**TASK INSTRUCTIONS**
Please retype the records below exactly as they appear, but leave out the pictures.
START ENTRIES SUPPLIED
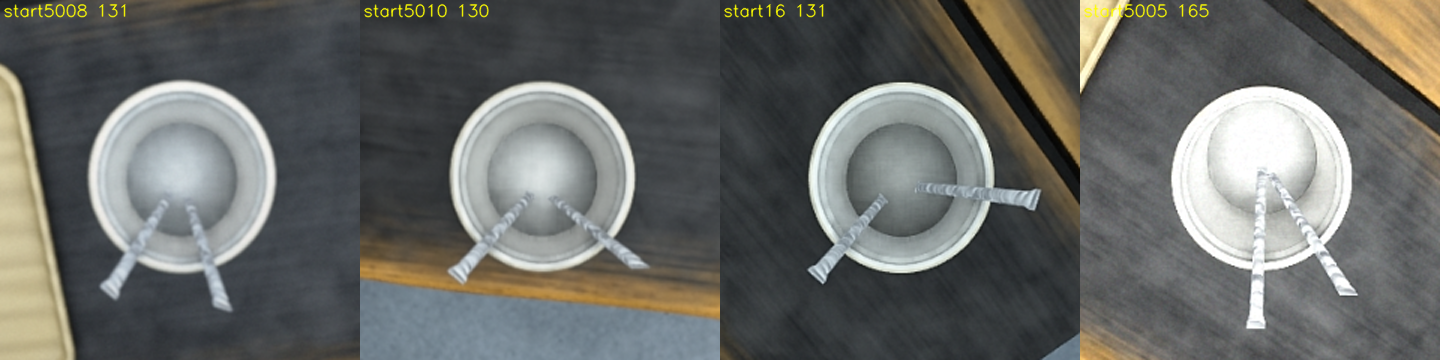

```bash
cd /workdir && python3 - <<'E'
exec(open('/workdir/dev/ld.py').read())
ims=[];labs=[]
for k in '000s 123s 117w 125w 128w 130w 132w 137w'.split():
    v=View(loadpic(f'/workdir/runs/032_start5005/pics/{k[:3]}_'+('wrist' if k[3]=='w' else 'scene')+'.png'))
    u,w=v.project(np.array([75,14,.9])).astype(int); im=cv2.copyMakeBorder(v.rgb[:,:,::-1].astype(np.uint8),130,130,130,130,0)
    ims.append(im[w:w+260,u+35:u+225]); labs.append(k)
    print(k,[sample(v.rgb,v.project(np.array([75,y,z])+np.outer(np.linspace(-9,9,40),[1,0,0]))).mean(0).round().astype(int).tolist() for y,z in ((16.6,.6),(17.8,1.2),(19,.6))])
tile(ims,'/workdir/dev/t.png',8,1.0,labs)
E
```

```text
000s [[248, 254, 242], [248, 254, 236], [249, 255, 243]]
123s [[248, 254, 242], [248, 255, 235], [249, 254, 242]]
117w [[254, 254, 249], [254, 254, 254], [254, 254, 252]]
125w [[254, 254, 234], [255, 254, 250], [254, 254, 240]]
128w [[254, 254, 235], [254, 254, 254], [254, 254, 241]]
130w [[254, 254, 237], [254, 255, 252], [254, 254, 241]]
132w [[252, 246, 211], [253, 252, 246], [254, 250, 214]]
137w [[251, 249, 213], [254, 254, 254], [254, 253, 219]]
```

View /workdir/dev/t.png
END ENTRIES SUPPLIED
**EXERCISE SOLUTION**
```bash
cd /workdir && python3 - <<'E'
exec(open('/workdir/dev/ld.py').read())
ims=[];labs=[]
for k in '000s 123s 117w 125w 128w 130w 132w 137w'.split():
    v=View(loadpic(f'/workdir/runs/032_start5005/pics/{k[:3]}_'+('wrist' if k[3]=='w' else 'scene')+'.png'))
    u,w=v.project(np.array([75,14,.9])).astype(int); im=cv2.copyMakeBorder(v.rgb[:,:,::-1].astype(np.uint8),130,130,130,130,0)
    ims.append(im[w:w+260,u+35:u+225]); labs.append(k)
    print(k,[sample(v.rgb,v.project(np.array([75,y,z])+np.outer(np.linspace(-9,9,40),[1,0,0]))).mean(0).round().astype(int).tolist() for y,z in ((16.6,.6),(17.8,1.2),(19,.6))])
tile(ims,'/workdir/dev/t.png',8,1.0,labs)
E
```

```text
000s [[248, 254, 242], [248, 254, 236], [249, 255, 243]]
123s [[248, 254, 242], [248, 255, 235], [249, 254, 242]]
117w [[254, 254, 249], [254, 254, 254], [254, 254, 252]]
125w [[254, 254, 234], [255, 254, 250], [254, 254, 240]]
128w [[254, 254, 235], [254, 254, 254], [254, 254, 241]]
130w [[254, 254, 237], [254, 255, 252], [254, 254, 241]]
132w [[252, 246, 211], [253, 252, 246], [254, 250, 214]]
137w [[251, 249, 213], [254, 254, 254], [254, 253, 219]]
```

View /workdir/dev/t.png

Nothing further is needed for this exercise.